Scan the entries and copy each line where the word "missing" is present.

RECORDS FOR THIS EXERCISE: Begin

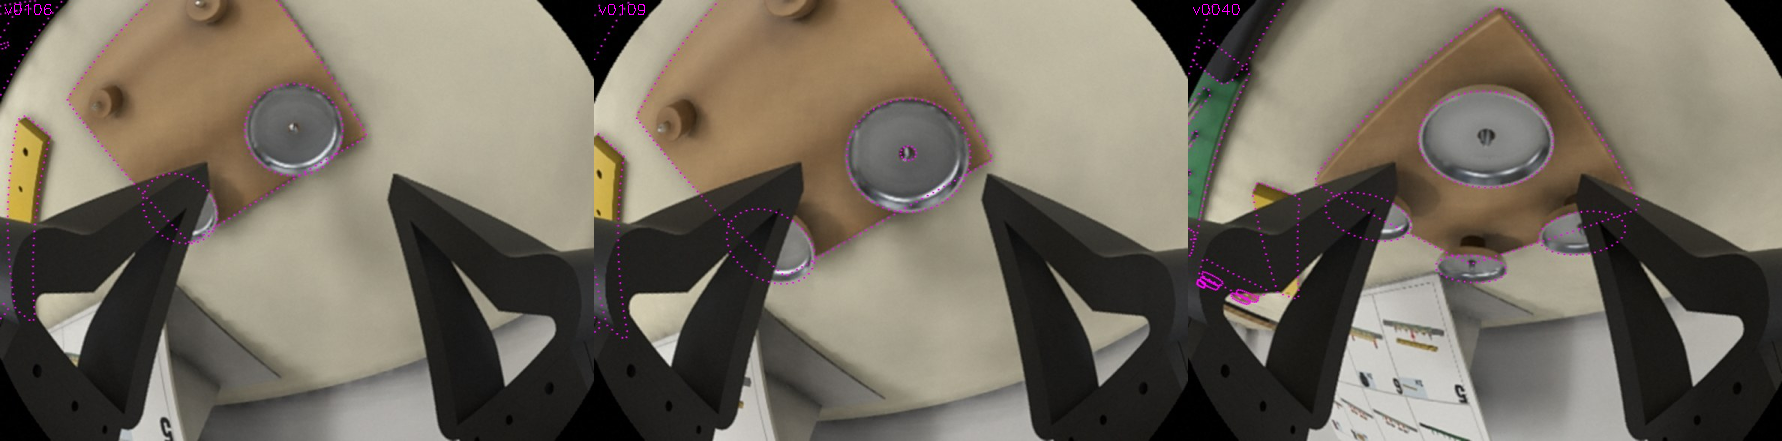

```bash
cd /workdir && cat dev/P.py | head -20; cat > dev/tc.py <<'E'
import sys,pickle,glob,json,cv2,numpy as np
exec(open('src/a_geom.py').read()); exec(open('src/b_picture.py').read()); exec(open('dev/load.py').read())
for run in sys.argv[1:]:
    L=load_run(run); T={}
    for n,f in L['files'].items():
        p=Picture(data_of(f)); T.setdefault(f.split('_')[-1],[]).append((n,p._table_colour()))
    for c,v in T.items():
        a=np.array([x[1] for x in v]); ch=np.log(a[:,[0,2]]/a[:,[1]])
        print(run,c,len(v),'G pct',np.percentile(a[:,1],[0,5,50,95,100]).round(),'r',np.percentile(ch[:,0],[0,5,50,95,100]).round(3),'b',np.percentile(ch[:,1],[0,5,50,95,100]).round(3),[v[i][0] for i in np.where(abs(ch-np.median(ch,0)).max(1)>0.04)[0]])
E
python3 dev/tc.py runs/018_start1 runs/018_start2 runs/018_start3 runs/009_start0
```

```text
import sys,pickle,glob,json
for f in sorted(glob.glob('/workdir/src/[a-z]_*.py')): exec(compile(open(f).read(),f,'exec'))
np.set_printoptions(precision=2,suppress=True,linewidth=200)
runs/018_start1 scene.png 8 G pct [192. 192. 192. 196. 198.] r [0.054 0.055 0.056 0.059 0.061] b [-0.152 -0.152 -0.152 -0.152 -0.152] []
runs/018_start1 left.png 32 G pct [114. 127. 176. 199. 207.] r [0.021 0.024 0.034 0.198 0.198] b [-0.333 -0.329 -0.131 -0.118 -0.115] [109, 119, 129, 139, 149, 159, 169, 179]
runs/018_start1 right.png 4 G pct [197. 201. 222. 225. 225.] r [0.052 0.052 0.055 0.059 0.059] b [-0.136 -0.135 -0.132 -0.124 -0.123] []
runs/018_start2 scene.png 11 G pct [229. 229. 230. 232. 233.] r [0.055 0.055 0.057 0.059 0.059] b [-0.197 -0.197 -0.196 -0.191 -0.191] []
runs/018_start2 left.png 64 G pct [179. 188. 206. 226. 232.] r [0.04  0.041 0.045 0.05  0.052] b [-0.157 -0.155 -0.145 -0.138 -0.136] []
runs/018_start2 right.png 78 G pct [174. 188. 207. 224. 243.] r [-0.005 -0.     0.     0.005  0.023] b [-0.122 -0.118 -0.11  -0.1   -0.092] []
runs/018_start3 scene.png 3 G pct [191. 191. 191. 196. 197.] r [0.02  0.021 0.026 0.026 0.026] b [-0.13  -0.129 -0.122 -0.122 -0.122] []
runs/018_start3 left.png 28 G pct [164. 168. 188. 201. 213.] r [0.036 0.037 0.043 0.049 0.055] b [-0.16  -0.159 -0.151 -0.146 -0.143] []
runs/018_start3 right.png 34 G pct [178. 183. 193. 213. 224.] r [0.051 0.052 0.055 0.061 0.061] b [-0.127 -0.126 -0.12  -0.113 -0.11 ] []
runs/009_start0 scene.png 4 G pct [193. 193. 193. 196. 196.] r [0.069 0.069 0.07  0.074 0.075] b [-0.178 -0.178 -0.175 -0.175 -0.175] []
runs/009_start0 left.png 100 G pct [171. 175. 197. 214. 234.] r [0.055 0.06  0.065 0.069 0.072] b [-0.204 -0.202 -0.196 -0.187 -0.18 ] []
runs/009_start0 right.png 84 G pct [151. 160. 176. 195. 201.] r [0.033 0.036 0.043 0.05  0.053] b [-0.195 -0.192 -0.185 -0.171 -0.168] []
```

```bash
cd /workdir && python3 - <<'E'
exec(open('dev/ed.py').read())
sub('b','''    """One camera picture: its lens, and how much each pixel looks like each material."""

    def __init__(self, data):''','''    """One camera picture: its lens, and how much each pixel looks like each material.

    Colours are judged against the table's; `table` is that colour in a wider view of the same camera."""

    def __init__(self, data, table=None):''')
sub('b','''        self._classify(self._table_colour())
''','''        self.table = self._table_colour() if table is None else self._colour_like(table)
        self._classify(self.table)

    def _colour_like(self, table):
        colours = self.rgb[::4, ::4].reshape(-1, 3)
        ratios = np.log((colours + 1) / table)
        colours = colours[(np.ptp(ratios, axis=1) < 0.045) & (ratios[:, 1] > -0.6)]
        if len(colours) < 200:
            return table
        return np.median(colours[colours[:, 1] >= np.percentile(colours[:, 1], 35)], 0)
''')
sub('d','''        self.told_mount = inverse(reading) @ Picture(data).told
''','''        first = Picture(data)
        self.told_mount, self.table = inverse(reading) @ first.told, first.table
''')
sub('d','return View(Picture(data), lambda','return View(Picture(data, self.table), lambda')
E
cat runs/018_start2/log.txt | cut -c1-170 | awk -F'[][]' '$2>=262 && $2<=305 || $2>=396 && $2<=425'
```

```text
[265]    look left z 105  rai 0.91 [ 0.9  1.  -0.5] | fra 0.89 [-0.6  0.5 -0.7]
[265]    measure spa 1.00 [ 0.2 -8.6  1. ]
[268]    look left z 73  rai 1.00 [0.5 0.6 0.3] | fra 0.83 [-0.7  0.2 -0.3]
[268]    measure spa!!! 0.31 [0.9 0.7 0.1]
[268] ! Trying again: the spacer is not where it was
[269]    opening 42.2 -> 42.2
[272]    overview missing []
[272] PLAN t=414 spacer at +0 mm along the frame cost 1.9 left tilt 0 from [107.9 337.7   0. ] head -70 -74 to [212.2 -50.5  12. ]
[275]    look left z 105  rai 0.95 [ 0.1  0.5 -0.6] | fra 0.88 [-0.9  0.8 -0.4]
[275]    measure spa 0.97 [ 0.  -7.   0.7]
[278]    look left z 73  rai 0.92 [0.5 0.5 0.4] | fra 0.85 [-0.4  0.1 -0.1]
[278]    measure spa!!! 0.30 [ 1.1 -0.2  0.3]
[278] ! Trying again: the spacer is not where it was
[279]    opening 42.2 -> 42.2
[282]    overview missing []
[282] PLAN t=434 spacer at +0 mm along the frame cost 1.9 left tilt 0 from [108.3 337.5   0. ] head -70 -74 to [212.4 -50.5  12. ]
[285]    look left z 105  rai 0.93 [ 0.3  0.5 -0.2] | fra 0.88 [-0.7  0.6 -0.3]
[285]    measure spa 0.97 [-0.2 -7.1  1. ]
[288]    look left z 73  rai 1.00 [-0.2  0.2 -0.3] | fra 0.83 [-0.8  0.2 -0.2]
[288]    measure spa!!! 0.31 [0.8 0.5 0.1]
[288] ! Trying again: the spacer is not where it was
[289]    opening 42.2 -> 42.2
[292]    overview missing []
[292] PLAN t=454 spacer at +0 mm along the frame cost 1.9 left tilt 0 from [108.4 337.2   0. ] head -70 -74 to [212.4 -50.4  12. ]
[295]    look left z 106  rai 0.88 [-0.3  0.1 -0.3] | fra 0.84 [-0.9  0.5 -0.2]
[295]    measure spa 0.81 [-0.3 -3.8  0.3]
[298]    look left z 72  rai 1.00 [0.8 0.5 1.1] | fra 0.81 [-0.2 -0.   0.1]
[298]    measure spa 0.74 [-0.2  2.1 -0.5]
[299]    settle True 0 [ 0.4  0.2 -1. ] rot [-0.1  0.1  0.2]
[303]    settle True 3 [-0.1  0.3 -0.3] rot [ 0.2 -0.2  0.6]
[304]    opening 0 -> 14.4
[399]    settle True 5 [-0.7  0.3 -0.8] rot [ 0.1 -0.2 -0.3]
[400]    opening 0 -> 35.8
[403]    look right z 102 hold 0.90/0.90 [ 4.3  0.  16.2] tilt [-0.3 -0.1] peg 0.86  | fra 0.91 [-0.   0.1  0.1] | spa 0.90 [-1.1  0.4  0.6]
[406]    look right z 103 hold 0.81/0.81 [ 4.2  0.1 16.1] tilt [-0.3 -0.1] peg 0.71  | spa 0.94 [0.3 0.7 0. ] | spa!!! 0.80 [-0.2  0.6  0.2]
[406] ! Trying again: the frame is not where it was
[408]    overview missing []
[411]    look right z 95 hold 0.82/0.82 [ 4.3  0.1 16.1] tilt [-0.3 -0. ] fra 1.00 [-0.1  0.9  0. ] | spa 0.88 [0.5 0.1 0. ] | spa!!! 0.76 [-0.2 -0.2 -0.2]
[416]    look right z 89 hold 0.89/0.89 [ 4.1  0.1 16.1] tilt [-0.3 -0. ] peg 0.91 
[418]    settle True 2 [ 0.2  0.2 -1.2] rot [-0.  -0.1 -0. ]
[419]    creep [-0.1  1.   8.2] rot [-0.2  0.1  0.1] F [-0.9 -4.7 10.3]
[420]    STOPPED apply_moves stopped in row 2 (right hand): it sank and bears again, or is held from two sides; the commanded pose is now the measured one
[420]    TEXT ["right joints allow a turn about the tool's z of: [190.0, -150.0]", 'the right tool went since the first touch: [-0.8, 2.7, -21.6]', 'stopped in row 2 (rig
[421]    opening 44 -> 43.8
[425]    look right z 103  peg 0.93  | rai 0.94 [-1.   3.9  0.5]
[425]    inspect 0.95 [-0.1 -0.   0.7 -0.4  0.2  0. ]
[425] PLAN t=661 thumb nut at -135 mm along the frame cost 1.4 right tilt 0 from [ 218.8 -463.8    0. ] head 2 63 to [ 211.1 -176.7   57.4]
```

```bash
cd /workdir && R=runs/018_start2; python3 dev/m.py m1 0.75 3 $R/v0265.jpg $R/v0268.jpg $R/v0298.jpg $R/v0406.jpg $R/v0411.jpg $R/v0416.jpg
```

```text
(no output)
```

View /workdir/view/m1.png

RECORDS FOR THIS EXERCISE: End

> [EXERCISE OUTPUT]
[272]    overview missing []
[282]    overview missing []
[292]    overview missing []
[408]    overview missing []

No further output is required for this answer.